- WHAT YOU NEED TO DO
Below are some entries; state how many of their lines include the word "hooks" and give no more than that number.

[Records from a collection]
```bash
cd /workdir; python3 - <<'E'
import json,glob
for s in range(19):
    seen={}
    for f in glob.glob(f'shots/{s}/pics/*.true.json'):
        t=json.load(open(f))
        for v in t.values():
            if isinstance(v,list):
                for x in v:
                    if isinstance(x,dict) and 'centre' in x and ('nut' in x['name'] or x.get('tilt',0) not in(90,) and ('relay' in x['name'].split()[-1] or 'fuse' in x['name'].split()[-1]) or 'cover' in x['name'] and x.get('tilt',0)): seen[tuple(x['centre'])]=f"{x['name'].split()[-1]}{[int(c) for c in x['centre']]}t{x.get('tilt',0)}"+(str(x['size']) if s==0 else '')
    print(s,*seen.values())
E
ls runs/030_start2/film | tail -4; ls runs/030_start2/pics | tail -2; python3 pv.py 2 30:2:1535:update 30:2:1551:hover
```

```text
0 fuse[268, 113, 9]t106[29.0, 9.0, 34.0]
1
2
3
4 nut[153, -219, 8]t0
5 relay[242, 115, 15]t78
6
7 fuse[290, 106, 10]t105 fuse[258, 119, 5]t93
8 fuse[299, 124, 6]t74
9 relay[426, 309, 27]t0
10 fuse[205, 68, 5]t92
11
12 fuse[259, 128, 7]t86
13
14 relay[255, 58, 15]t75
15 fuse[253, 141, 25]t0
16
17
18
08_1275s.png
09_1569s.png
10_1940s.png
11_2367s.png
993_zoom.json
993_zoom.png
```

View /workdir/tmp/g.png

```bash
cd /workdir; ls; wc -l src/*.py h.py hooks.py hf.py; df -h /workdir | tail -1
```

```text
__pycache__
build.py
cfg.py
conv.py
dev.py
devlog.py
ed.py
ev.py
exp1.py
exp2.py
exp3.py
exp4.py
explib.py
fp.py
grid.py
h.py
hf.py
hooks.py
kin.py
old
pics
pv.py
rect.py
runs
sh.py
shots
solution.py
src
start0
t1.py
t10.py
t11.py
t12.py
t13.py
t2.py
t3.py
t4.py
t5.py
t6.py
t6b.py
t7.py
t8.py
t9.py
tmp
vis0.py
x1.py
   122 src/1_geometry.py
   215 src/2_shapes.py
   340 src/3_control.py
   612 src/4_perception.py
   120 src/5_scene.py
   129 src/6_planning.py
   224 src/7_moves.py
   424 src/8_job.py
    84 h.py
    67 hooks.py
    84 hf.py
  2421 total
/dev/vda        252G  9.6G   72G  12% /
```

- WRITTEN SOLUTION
3